Plusieurs chauffeurs de la STM n’en peuvent plus de voir, chaque jour, des personnes ne pas acquitter leur droit de passage et ne jamais se faire épingler.

À la suite d’une enquête montrant que des milliers de personnes sautent les tourniquets du métro chaque jour, des chauffeurs de la STM m’ont dit croire que le phénomène est semblable dans les autobus et selon eux, ça empire depuis quelques années.

«De plus en plus de gens comprennent qu’ils peuvent nous passer dans la face et qu’on n’a pas le droit de les refuser, on dirait que le mot se passe», raconte une chauffeuse. En plus de 10 ans de travail, elle a seulement vu cinq fois les inspecteurs du STM contrôler les passagers à bord de son autobus.
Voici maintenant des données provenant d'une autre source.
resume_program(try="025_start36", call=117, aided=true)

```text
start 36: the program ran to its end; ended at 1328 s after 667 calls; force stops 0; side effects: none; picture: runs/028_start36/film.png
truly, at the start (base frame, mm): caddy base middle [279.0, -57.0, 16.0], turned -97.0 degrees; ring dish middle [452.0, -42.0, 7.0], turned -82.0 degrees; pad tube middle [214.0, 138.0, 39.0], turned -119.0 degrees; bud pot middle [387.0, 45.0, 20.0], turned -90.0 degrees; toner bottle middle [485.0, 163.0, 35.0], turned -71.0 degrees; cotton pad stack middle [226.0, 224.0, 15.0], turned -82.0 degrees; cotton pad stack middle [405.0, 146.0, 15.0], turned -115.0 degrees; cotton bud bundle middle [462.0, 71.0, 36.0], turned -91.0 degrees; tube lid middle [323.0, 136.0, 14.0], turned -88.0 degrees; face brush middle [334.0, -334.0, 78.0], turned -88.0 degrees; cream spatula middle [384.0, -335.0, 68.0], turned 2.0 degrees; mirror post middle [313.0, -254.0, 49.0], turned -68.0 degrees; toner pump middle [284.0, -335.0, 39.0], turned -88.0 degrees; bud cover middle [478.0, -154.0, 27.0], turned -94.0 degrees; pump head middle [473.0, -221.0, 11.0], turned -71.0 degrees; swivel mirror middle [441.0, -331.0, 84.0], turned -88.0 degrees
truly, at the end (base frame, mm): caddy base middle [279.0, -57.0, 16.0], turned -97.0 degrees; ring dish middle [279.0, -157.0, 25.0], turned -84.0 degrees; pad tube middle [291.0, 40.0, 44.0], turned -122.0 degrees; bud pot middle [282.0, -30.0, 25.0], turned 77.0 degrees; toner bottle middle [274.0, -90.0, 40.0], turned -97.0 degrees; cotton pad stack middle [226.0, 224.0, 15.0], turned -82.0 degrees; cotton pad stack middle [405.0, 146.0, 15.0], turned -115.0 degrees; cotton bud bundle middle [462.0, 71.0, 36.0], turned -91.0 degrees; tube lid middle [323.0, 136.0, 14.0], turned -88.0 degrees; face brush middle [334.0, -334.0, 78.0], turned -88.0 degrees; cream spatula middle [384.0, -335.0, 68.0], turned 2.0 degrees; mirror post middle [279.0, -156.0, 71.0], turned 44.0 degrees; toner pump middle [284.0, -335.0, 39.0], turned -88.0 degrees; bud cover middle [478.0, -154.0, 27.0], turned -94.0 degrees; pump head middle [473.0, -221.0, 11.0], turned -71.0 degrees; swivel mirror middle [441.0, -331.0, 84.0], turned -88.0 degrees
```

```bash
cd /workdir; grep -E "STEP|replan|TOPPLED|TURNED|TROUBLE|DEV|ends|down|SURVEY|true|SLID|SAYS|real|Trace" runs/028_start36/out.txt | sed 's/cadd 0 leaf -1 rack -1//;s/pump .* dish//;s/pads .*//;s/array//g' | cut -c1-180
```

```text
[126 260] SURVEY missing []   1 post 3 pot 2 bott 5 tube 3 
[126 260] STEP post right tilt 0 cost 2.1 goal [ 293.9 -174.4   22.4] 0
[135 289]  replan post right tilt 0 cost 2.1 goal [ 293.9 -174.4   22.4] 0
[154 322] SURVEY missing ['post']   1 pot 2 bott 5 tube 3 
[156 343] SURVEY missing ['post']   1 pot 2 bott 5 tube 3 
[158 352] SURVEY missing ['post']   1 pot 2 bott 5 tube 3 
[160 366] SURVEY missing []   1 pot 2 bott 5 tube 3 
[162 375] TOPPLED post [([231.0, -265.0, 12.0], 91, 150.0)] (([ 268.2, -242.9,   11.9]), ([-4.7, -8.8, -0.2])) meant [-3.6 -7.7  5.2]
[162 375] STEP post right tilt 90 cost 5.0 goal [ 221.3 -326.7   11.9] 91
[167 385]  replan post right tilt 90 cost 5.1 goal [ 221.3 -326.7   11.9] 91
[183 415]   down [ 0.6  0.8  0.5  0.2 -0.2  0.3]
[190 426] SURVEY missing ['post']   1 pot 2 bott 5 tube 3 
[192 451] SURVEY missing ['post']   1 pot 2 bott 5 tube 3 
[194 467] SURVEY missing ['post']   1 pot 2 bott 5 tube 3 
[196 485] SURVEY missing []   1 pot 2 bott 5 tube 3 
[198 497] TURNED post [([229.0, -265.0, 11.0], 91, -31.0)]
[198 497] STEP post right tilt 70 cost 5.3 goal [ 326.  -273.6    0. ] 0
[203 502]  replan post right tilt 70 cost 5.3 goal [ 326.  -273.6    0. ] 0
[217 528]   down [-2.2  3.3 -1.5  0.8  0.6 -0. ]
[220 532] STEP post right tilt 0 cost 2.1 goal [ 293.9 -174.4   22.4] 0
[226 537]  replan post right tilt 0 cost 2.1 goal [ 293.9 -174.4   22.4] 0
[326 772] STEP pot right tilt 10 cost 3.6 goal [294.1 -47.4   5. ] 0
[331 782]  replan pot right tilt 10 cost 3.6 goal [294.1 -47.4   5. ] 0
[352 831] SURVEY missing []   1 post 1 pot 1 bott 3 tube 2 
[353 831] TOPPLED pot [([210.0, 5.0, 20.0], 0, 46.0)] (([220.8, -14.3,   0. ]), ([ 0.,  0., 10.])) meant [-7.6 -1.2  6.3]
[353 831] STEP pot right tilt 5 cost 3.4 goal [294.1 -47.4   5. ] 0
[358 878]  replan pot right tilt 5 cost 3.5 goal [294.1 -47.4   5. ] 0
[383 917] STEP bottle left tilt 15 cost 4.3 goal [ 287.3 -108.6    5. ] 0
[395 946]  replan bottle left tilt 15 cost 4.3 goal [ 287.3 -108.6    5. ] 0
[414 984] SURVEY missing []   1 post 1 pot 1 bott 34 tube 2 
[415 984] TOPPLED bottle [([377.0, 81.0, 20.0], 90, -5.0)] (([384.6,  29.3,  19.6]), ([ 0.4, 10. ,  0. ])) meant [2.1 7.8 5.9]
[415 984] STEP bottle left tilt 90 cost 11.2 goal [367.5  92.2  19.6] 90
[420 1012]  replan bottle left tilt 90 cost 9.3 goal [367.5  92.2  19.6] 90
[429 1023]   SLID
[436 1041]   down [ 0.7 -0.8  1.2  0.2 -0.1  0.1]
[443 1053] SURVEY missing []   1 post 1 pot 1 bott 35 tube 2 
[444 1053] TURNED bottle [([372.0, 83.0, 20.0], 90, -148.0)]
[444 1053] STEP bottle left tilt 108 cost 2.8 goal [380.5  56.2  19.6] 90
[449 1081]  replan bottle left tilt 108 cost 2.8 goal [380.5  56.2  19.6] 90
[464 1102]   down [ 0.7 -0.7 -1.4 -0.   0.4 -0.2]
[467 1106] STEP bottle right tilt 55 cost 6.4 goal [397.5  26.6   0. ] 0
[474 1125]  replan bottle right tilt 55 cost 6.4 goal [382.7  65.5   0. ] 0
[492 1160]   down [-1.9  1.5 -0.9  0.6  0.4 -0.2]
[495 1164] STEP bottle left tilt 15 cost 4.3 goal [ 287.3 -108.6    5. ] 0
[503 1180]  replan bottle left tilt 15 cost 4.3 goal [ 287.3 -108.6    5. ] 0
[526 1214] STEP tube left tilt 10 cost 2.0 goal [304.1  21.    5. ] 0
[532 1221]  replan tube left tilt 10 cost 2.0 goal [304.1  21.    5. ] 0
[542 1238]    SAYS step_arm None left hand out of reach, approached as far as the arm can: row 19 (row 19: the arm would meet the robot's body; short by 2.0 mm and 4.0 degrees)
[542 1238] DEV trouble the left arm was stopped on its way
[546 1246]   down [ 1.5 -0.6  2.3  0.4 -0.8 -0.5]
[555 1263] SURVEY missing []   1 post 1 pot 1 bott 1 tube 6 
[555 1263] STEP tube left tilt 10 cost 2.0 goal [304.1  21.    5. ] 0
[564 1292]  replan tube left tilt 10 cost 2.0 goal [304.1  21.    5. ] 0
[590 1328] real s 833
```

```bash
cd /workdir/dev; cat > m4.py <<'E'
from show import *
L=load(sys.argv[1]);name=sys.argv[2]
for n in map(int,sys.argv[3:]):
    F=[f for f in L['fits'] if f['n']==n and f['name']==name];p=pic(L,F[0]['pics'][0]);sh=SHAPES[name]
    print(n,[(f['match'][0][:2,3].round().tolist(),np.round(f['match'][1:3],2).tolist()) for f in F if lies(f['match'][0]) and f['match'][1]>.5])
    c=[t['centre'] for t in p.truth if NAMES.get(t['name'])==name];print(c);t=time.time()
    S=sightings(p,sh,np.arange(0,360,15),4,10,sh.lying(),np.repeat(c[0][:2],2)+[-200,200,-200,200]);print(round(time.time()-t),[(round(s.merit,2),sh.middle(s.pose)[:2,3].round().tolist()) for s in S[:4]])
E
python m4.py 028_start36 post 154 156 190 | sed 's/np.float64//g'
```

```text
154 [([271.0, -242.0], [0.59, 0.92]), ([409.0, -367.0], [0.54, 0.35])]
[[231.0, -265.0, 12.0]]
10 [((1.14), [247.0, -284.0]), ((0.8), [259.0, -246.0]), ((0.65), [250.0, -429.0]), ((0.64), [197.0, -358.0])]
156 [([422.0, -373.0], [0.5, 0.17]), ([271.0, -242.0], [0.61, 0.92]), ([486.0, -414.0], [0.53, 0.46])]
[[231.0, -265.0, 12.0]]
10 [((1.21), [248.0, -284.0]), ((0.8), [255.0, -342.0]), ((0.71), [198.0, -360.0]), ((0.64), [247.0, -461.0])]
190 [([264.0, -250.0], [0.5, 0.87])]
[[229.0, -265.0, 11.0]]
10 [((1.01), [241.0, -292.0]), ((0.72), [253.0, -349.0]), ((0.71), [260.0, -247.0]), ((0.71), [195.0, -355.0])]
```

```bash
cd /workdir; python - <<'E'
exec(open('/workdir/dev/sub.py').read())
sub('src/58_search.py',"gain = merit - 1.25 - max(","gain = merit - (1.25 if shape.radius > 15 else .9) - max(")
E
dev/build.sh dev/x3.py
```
Il y a seulement 160 inspecteurs pour les 68 stations de métro et les 221 lignes d’autobus. Malgré tout, la STM ne compte pas augmenter le personnel affecté à cette tâche, estimant que le nombre de fraudeurs dans le réseau est minime et stable.

«Il faudrait que ces affirmations soient appuyées par des chiffres», avance le conseiller municipal indépendant Marvin Rotrand et ex-vice-président du CA de la STM. Au prochain conseil municipal, il va à nouveau soumettre une motion pour exiger que la vérificatrice générale dresse un portrait clair de l’évasion tarifaire, comme cela a été fait à Toronto dernièrement.

Accidents

- Les autobus, tout de même plus sécuritaires que la voiture

- Plus de risques d’accident en voiture qu’en autobus

En 10 ans, sur 10 grandes artères de Montréal, les chercheurs ont noté*:

- 668 usagers d’autobus blessés vs. 10 892 automobilistes blessés

Source: Journal of Urban Health

*Il faut noter que les automobilistes parcourent en moyenne quatre fois plus de kilomètres que les usagers d'autobus.

Les autobus, c’est assez sécuritaire

En 10 ans, sur 10 grandes artères de Montréal, les chercheurs ont noté*:

- 16 fois plus d’automobilistes blessés que des usagers d’autobus

- 18 fois plus de piétons blessés par une auto qu’un autobus

- 23 fois plus de cyclistes blessés par une auto qu’un autobus

*Il faut noter que les automobilistes parcourent en moyenne quatre fois plus de kilomètres que les usagers d'autobus.